Sure, we babied them right up into adulthood, making sure everyone got a ribbon, no one got bullied, and scheduling every moment of their young lives to deprive them of the time to question the wisdom we bestowed upon them. We showered them with electronics, taught them how to practice safe sex the moment they turned 12, signed them up for SAT prep courses, edited their college essays, and hovered over them -- all to make sure they adjusted to life without us when they got to college.
In the process we turned them into docile entitlement piggy banks. In fact, we trained them so well that every time politicians ask for their support so they can be whacked with yet another lifetime financial burden designed to benefit their elders, their response is, "Thank you sir, may I have another!"
We load them up with college debt and then throw them into a job market that places little value on their liberal educations. "Thank you sir, may I have another!"
Though young and healthy, we demand that they pay the health insurance bills of the old and infirm. "Thank you sir, may I have another!"
We raid their paychecks to pay for decades of retirement for aging boomers who didn't save enough to take care of themselves. "Thank you sir, may I have another!"
We clamor to raise the minimum wage to make sure that unskilled youth can't compete with entrenched and experienced older workers. "Thank you sir, may I have another!"
We tell them to blame their woes on the 1 percent, and that they should vent out their frustrations by chanting slogans favoring policies that can only deliver them into a lifetime of servitude. "Thank you sir, may I have another!"
Pretty neat trick, eh? It helps that the most progressive among our generation controls the educational establishment that puts forth the above admonitions.

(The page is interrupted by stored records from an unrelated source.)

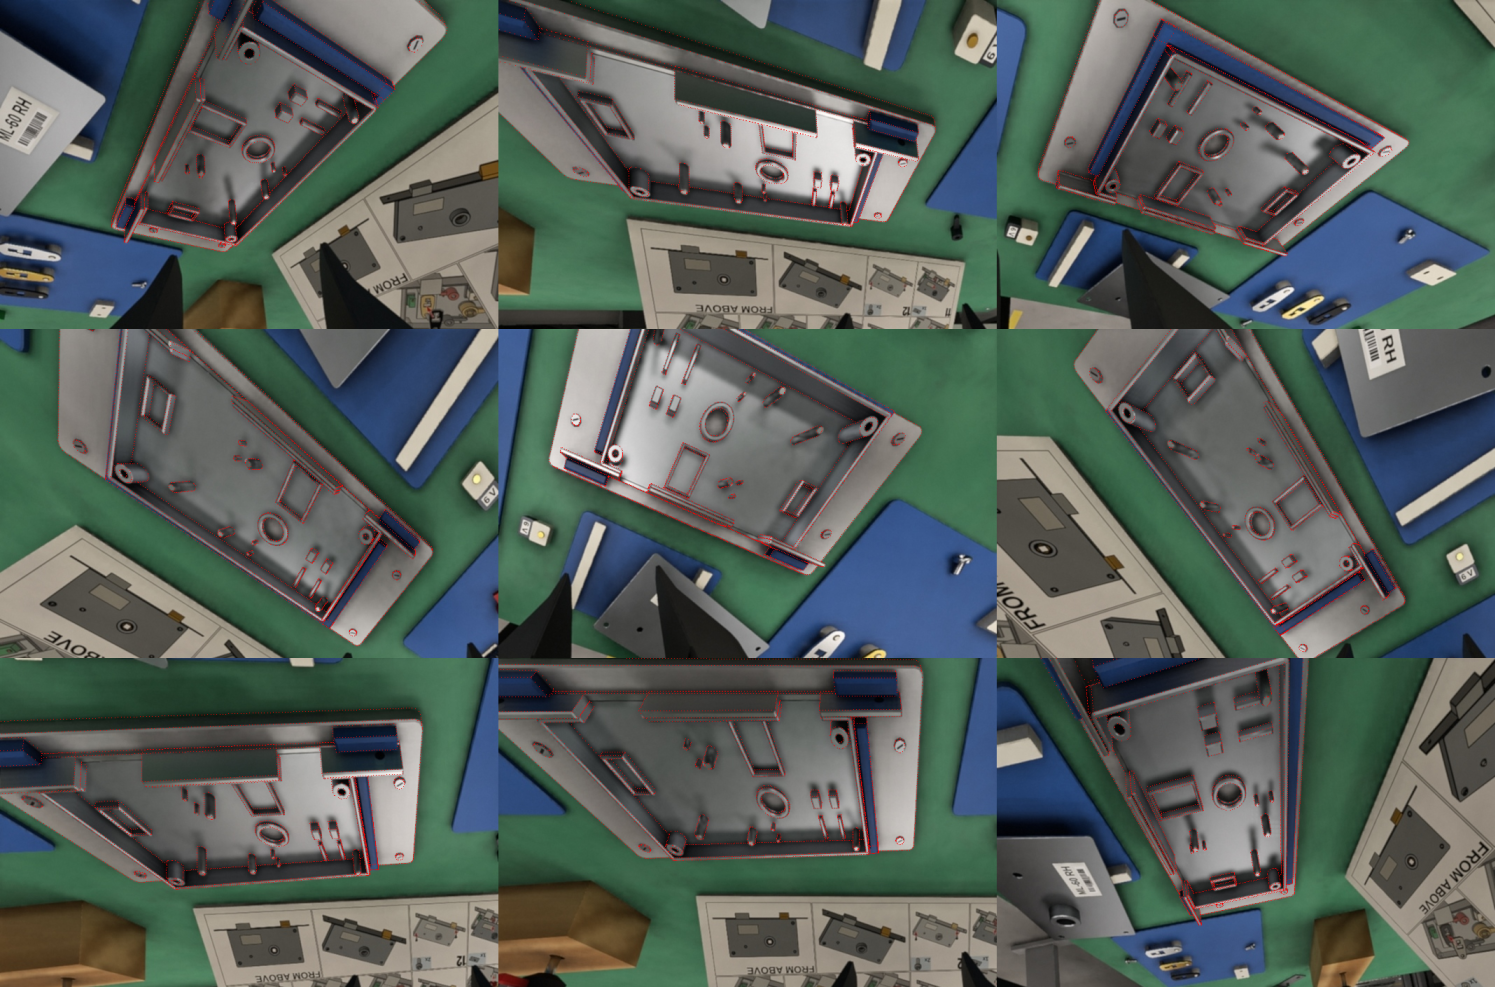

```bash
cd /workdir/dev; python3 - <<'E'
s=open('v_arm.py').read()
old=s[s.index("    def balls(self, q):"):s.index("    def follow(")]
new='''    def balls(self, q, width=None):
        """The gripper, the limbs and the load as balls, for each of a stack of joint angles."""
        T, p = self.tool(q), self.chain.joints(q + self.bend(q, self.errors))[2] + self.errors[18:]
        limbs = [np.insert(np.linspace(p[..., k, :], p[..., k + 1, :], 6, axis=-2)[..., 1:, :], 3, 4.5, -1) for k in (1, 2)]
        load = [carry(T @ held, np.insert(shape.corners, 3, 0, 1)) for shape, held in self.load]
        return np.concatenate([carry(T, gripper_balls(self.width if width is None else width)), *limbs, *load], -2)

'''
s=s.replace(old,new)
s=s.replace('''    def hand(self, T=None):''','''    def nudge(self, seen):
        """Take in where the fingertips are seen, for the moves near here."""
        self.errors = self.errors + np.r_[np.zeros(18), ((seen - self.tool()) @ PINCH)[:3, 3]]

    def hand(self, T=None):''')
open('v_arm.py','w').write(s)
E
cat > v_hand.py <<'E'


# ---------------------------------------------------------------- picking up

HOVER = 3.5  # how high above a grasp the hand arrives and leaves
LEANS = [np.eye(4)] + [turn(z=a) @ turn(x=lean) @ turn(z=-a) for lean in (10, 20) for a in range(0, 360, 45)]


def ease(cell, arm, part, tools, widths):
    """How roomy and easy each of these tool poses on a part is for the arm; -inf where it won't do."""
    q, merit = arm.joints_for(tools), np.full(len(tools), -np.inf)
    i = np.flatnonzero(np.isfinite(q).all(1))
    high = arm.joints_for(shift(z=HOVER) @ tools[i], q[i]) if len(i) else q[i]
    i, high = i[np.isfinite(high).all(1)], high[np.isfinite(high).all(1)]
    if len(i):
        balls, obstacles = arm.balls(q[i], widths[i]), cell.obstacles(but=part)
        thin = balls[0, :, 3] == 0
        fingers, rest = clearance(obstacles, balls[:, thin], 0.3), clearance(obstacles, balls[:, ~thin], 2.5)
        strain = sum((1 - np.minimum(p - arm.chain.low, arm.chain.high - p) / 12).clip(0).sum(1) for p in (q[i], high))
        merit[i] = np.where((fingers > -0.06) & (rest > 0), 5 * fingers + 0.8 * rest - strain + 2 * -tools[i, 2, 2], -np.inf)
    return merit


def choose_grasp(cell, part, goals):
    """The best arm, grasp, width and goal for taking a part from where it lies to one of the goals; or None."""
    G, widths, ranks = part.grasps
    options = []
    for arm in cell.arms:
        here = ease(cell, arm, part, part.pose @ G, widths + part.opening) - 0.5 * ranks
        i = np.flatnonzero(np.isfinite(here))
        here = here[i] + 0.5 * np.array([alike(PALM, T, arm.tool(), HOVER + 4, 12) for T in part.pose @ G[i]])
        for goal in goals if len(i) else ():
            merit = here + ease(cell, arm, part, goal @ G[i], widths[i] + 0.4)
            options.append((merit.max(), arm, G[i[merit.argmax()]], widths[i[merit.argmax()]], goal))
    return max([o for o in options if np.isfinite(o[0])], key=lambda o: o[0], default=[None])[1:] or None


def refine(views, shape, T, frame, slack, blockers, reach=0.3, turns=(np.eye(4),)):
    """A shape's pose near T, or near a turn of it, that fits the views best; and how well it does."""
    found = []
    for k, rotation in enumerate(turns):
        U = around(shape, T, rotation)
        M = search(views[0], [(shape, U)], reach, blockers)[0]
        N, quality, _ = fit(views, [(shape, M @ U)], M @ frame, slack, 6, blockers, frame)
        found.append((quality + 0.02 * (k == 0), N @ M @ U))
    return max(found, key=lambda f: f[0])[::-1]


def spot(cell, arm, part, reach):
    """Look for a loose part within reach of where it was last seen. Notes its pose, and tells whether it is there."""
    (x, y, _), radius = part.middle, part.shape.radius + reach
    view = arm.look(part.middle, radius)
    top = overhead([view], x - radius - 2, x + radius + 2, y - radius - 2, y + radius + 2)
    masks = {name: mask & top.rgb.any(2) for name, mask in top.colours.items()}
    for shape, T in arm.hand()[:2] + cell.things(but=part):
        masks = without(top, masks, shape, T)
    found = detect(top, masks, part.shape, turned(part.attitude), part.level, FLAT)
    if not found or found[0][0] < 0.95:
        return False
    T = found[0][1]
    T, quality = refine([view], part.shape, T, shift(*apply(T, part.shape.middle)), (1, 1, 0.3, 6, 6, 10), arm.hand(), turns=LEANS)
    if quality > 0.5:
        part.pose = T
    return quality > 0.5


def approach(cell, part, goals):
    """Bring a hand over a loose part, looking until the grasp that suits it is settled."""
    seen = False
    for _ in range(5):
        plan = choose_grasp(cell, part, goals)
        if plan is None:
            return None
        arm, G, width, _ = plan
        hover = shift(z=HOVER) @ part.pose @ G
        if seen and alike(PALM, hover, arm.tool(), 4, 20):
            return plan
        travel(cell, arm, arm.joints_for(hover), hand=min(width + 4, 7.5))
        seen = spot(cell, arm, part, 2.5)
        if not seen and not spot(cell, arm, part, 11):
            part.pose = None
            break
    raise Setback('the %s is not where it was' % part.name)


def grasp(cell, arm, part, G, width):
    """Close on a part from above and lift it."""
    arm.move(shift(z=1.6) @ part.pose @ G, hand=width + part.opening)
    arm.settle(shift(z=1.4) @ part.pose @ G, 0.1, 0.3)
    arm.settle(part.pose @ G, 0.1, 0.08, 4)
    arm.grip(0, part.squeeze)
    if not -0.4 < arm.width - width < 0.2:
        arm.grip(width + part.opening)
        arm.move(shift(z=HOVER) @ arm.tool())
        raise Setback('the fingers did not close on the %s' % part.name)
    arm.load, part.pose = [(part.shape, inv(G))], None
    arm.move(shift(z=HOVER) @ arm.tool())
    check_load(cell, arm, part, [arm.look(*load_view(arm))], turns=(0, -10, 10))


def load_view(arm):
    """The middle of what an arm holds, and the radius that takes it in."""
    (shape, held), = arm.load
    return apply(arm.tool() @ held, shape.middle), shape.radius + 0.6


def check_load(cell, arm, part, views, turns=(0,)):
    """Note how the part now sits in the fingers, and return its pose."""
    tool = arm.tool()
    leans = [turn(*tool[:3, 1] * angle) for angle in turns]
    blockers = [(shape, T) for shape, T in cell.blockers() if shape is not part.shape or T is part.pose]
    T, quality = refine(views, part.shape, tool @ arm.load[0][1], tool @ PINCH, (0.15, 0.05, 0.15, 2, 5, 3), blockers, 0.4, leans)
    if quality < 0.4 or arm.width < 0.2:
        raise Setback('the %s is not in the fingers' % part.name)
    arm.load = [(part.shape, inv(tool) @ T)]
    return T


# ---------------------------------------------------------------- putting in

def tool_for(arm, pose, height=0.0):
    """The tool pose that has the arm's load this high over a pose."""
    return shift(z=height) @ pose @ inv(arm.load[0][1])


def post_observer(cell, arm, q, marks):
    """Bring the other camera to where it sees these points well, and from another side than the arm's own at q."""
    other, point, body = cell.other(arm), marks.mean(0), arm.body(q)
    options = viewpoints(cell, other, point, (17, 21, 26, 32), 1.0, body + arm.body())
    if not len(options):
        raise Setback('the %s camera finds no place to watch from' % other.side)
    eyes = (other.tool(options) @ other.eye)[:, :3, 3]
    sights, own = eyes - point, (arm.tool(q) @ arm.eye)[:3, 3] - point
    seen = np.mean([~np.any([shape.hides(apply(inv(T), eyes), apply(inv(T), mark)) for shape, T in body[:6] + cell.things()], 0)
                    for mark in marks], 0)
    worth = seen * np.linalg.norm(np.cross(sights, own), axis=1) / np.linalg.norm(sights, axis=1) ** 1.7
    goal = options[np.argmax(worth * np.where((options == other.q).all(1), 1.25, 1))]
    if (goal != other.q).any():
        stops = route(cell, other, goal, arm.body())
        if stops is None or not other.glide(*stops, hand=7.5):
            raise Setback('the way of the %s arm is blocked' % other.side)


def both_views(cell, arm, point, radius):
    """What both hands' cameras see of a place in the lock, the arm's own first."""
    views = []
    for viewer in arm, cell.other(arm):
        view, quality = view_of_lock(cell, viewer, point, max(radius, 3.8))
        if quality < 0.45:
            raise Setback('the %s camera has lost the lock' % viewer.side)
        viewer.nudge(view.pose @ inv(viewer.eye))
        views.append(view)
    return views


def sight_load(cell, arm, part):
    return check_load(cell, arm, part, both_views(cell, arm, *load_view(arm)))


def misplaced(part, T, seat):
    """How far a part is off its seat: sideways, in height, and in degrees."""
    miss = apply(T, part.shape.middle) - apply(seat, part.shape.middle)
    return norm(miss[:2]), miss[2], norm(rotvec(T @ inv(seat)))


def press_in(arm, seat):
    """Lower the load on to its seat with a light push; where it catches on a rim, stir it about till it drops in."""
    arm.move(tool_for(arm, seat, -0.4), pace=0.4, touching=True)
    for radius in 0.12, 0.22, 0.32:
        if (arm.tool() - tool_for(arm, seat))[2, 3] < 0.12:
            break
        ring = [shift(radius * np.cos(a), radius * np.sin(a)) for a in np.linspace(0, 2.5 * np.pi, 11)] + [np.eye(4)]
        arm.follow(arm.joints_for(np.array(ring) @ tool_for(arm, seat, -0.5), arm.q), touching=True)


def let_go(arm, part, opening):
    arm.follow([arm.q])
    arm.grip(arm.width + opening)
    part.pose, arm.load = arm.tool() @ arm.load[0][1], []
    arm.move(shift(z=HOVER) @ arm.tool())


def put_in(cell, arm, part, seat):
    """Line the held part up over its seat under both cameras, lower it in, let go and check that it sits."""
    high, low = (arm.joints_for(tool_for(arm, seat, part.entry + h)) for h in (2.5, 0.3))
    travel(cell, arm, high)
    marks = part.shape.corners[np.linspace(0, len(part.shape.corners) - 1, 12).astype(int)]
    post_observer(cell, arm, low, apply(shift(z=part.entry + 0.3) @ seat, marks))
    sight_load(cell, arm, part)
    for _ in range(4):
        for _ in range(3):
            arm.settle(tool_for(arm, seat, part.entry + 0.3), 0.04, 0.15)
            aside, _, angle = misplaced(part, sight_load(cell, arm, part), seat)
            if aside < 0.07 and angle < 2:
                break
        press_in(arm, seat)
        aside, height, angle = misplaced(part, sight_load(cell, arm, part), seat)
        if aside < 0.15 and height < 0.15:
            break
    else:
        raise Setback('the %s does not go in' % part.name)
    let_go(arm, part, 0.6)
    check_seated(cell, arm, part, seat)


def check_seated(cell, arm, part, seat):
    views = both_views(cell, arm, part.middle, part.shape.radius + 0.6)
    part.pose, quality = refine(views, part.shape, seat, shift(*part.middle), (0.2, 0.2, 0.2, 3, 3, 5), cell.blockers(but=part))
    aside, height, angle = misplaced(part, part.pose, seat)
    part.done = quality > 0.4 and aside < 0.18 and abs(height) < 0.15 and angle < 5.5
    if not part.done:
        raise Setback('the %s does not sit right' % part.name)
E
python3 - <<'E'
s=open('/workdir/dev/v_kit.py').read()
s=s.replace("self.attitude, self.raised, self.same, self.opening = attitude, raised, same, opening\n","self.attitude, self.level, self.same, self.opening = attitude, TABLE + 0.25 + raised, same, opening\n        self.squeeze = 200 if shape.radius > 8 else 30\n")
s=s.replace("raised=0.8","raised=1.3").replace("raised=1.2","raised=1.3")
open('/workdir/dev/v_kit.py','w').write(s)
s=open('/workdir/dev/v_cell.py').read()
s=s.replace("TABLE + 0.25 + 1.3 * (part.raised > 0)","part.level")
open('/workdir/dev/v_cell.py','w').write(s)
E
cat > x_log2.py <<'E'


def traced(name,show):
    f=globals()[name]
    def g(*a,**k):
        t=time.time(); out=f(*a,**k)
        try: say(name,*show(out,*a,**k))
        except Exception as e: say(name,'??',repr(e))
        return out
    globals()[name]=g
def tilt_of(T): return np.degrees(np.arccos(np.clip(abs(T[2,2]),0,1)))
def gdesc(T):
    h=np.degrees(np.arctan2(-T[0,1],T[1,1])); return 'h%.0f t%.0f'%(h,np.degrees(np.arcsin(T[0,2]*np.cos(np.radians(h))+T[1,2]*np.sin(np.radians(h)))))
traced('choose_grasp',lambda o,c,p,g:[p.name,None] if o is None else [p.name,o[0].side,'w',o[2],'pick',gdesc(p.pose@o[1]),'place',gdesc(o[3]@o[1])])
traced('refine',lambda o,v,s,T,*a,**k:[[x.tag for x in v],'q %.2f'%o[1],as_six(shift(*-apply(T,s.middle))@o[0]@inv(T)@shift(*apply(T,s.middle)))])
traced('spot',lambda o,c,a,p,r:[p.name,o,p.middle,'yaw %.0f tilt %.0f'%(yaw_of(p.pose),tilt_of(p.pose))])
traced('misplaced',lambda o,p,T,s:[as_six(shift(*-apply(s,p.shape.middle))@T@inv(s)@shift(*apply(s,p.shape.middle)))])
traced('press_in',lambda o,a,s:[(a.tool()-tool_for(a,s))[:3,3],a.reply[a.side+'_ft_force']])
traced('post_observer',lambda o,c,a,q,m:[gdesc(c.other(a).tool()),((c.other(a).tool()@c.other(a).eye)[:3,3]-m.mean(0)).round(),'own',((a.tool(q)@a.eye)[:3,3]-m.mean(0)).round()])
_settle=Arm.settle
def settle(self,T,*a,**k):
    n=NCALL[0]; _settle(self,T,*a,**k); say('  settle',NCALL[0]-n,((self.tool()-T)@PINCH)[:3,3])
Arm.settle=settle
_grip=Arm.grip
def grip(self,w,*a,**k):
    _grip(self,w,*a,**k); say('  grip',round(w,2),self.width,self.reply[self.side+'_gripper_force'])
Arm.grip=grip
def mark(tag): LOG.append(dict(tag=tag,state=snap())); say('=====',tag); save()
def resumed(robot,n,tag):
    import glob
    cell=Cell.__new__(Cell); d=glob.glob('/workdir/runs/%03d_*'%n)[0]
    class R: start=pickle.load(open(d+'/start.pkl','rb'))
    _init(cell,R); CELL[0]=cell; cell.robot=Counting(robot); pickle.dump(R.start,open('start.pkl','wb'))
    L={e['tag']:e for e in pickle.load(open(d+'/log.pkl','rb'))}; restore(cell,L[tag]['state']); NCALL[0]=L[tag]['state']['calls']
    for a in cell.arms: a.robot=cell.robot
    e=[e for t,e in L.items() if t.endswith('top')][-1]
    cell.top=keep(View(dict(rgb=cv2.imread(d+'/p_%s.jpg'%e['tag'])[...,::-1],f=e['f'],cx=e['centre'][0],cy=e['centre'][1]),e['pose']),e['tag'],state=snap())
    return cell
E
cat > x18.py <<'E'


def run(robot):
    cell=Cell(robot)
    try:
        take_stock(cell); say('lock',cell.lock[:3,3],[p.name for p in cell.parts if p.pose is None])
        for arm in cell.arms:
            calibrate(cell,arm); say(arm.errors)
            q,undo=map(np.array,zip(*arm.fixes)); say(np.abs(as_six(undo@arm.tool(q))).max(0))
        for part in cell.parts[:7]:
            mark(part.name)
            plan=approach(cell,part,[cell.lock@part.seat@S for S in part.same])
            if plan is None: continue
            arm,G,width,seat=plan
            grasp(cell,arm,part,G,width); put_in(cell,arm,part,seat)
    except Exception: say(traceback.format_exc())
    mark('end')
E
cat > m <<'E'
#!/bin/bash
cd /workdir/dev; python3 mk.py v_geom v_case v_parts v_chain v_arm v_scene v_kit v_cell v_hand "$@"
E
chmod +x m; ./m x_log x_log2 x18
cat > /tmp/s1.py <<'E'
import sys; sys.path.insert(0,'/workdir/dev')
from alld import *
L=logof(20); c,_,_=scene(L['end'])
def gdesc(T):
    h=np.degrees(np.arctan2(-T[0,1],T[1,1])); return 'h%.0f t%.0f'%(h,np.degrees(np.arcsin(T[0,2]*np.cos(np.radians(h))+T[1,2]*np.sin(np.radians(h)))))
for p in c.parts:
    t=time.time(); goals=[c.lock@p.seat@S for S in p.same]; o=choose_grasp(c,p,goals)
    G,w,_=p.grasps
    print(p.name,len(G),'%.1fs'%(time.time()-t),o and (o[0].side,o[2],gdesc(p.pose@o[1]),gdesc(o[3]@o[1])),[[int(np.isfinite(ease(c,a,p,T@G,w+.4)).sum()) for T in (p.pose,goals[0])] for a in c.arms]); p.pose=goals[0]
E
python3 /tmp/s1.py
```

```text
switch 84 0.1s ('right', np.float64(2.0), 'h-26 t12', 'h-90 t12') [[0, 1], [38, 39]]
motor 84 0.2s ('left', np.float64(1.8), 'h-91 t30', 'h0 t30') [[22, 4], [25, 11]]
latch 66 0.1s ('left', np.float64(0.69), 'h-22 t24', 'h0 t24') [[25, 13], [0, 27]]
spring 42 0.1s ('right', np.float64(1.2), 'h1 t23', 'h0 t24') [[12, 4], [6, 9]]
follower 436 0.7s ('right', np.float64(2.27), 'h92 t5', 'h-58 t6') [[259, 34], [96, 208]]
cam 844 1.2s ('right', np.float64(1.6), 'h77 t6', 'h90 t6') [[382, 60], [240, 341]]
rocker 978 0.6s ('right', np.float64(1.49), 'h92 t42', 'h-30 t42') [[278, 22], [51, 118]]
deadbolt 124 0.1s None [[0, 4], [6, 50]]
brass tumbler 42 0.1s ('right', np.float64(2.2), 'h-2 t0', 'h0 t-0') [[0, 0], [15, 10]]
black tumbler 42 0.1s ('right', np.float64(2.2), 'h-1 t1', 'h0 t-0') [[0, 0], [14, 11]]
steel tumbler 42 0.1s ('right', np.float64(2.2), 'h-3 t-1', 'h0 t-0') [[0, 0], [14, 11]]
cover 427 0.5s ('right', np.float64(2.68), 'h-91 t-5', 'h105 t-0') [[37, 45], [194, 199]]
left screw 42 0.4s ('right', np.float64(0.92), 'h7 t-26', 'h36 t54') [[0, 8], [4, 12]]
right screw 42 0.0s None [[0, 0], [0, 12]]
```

What could be more effective at indoctrination than 16 unchallenged years to teach young people that feeling is better than thinking, that intentions are more important than results, that when a public policy fails we should do more of it, and that giving unto others is the highest virtue? This makes it so much easier for us to pluck them naked without too much squawking.
From the comfort of our 4,000-square-foot McMansions, we convince them that it's trendy to live in 400-square-foot rabbit hutches. That they don't need cars while we spend ever more on our own. That inheriting money is wicked, passing tax laws to make sure they don't get any. That traditional virtues like thrift, independence, and self-reliance are outmoded, that it takes a village, and that the next generation will take care of them just like we are forcing them to take care of us. Then we make it unaffordable for those few young people who are so inclined to raise families of their own.
We gush when they prattle on about saving the whales, saving the disenfranchised, and saving the planet, then make it impossible for them to save for their own future. We convince them to worry about computer models that claim to predict the weather 100 years from now while we urge them to ignore the signs of an economic collapse lurking right around the corner. We mortgage our country's future then sign them up to make the payments. And after all this we swell with pride when they provide the margin of victory for politicians who have picked their pockets so cleanly that they don't even know they've been robbed. "Thank you sir, may I have another!"
It's hard to know how they will respond when they are ultimately forced to forage in garbage cans like the bankrupt Greeks. Watch out, fellow Baby Boomers. If the day comes when the youth of this country wake up to understand their own interests and make their voices heard, there will be hell to pay.
But, as Lord Keynes said, perhaps it won't matter because we'll be dead by then.
Meanwhile, isn't it nice that we can buy them off for the price of a pack of condoms?